Hij creëerde een stilte waardoor ik met een nieuwe vorm van onzekerheid, die ik nog nooit eerder had meegemaakt, op zijn woorden wachtte.

‘’Weet je wat het is, Bob. Dat hoort erbij. Ikzelf zit constant met de vraag: ‘’Wat als ik nou tegen hem had gezegd om de trein te pakken?’’ Ik heb ook het gevoel dat ik ergens een fout heb gemaakt, dat ik onbewust ook heb bijgedragen aan zijn veel te vroege einde. Maar wat gaat het ons opleveren, Bob? Wij zullen onszelf vernietigen zonder dat we Damian terugkrijgen. Kunnen wij onszelf dan er dan niet beter overheen zetten en Damian herinnerinen zoals hij verdient? Hem in ons laten doorleven?’’

Ik gooide de sigaret uit en doofde de restjes tabak met mijn voet.

‘’Dat is bijzonder wijs.’’ Zei ik met een klein lachje.

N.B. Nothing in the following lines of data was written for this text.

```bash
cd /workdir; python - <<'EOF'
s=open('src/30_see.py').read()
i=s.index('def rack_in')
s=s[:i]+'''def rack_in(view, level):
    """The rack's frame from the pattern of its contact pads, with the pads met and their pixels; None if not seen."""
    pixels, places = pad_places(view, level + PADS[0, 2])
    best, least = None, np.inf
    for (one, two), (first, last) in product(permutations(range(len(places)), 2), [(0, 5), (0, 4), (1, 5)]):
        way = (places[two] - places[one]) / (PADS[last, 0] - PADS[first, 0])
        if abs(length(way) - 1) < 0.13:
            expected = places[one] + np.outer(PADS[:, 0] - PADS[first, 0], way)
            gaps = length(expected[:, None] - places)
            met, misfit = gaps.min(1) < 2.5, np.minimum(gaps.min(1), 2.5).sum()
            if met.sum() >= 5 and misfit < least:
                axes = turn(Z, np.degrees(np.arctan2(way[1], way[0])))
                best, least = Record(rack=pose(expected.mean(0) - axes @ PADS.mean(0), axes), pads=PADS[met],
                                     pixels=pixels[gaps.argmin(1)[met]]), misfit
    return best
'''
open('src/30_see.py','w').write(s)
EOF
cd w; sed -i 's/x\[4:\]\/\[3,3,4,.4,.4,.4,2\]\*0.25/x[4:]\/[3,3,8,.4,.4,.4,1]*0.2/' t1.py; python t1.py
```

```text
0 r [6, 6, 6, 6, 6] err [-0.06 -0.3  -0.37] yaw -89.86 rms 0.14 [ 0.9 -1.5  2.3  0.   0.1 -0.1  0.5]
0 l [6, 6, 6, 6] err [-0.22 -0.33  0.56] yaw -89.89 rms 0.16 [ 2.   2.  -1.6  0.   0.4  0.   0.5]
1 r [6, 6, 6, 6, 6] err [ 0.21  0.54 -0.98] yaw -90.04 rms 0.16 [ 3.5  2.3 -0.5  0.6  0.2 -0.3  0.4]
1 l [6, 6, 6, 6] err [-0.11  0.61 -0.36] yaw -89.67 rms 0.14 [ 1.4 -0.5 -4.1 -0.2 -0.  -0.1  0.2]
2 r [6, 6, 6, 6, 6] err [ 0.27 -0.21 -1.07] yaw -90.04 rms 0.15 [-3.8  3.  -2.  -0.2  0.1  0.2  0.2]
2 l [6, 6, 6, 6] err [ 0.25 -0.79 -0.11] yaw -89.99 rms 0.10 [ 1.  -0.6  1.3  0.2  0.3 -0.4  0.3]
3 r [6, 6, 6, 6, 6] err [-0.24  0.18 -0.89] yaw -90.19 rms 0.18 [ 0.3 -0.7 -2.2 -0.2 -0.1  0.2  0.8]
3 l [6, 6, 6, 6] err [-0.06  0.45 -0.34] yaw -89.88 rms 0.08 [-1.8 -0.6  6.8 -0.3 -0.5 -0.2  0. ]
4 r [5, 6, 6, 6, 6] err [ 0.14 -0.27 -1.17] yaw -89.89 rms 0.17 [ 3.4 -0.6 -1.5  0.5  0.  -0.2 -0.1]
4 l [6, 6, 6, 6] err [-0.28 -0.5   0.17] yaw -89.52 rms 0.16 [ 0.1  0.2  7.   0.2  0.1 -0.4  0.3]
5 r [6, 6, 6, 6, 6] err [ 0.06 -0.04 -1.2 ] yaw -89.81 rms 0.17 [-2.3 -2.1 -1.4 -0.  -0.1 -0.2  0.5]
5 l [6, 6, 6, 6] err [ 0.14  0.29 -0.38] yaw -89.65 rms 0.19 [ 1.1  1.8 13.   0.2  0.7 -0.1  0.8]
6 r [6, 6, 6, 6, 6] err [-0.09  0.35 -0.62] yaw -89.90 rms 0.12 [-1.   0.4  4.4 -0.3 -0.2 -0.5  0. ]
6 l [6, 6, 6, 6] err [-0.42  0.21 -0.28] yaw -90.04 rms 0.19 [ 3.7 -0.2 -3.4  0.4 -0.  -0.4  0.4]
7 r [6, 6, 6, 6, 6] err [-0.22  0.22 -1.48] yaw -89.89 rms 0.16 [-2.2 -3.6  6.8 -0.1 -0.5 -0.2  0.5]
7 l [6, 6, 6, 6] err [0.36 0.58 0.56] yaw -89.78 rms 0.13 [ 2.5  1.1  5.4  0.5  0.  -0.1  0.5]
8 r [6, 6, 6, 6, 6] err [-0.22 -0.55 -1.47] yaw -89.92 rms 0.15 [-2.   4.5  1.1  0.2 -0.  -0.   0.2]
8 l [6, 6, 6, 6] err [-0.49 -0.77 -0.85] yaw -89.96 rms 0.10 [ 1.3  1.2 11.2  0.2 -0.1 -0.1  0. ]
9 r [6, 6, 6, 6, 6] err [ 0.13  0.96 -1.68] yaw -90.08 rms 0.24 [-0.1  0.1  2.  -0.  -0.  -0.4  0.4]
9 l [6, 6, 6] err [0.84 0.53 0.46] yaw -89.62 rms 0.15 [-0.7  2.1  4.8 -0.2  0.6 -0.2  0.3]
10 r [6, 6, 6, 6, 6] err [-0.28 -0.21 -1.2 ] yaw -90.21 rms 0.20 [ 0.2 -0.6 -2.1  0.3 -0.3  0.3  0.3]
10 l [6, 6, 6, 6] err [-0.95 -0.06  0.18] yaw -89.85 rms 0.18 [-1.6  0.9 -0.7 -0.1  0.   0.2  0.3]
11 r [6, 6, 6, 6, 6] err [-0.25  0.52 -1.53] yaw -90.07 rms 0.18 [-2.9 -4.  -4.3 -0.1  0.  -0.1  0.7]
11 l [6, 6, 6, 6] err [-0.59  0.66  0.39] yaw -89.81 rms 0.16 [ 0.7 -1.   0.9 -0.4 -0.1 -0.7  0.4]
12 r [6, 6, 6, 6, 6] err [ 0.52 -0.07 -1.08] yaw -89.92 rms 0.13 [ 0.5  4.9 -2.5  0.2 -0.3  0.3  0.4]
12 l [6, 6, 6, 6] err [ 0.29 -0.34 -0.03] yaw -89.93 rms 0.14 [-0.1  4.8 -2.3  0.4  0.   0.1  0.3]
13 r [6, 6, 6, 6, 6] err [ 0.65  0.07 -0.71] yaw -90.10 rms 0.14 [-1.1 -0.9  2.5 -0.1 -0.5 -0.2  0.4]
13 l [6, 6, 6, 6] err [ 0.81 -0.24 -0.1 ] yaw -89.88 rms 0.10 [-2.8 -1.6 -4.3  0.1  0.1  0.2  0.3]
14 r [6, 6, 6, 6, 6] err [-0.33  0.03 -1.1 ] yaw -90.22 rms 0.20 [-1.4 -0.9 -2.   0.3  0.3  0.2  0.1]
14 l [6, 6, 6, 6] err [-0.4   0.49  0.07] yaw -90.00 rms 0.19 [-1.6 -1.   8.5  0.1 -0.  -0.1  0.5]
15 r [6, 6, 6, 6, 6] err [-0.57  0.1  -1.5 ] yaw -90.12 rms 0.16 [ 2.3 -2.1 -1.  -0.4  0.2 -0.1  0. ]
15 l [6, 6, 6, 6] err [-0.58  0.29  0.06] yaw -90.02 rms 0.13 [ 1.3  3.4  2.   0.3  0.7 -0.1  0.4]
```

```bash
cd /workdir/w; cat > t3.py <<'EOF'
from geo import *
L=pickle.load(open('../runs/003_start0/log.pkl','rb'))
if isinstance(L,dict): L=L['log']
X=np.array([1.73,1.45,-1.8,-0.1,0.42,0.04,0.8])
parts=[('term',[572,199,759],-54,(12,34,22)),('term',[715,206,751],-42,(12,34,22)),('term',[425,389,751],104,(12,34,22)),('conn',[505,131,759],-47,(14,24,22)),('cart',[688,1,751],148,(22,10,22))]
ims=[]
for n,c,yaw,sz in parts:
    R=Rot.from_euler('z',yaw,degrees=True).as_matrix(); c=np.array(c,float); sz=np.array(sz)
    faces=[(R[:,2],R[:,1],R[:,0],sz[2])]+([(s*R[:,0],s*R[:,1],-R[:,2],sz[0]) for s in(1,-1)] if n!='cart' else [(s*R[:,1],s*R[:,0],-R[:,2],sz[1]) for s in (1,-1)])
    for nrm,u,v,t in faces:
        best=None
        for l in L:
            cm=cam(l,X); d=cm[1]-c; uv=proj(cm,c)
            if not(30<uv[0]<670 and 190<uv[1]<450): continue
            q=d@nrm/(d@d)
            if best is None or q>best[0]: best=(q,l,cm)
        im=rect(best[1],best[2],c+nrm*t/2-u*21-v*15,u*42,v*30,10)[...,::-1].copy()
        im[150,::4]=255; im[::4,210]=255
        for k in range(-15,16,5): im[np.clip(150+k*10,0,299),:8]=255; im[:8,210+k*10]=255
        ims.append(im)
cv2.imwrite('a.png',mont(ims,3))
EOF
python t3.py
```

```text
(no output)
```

‘’’Het zal de leeftijd zijn.’’ Reageerde Johan terug met een lachje. ‘’Maar mijn beste jongen, ik denk dat het tijd wordt om terug naar binnen te gaan. We moeten zo de kist naar buiten dragen.’’

Luisterend keek ik hem aan.

‘’Daar overigens over gesproken. Het lijkt mij en Elize een prettig idee als jij meegaat naar het crematorium.’’ Hij peilde mijn reactie en voegde snel toe: ‘’Als jij je daar comfortabel bij voelt, althans.’’

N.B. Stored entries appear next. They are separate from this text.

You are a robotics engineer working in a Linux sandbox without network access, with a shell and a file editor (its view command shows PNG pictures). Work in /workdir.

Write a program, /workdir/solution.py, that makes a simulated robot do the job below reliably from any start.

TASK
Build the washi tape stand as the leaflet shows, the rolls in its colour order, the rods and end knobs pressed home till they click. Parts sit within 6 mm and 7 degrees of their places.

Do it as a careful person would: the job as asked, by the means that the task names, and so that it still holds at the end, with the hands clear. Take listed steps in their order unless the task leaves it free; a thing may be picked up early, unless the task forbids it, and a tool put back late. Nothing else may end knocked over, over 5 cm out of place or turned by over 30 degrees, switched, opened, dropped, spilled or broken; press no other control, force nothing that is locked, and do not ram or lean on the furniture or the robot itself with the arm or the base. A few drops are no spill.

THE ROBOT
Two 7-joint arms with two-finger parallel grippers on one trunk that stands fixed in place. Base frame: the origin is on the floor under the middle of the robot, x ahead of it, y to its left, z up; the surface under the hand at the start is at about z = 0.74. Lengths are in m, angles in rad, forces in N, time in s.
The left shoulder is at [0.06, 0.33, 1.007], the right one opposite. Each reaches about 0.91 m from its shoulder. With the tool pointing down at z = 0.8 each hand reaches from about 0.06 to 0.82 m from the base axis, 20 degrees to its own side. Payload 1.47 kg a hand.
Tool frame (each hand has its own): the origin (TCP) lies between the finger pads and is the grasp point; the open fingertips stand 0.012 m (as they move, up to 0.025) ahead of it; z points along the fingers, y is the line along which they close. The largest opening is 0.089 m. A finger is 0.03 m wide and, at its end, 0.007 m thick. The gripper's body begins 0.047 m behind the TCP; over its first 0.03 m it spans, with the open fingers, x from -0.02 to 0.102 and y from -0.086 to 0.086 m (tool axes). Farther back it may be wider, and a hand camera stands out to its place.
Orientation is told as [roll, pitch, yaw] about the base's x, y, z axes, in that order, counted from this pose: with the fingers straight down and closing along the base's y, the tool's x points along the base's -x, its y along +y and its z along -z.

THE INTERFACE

Ik wist niet goed wat ik daarop moest zeggen en of ik mij daar daadwerkelijk comfortabel bij zou voelen, maar doordat ik het zelf doorhad, stemde ik ermee in. We liepen samen terug naar binnen. Ik ging terug naar mijn bekenden en Johan verdween in de rest van het publiek. Snel bestelde ik een biertje, toen nog een en voordat ik het zelf doorhad werd het tijd om de kist te dragen.

Ik liep richting het podium en ging achter Johan staan. Terwijl wij de kist optilden werd de muziek aangezet. Het nummer klonk oud, zo oud dat ik het gevoel kreeg dat het eigenlijk alleen als vinyl gedraaid hoorde te woorden. Het was een authentiek blues nummer waarbij de zanger een zware, emotionele maar toch rustgevende stem had.

‘’ I’m thinking of friends whom I used to know,
Who lived and suffered in this world below
But they’ve gone off to heaven, but I want to know
What are they doing there now?’’

Ik legde de rand van de eikenhouten kist op mijn schouder en de last leek ditmaal zwaarder dan daarvoor. En op de spookachtige tekst van het nummer liepen wij langzaam richting de rouwauto. We liepen naar buiten terwijl de songtekst de zaal vulde met een laatste publieke begroeting naar Damian.

‘’Oh, what are they doing in heaven today,
Where sin and sorrow are all done away?
Peace abounds like a river, they say.
But what are they doing there now?’’

En op deze woorden werd de laatste nagel van Damian’s einde erin geslagen.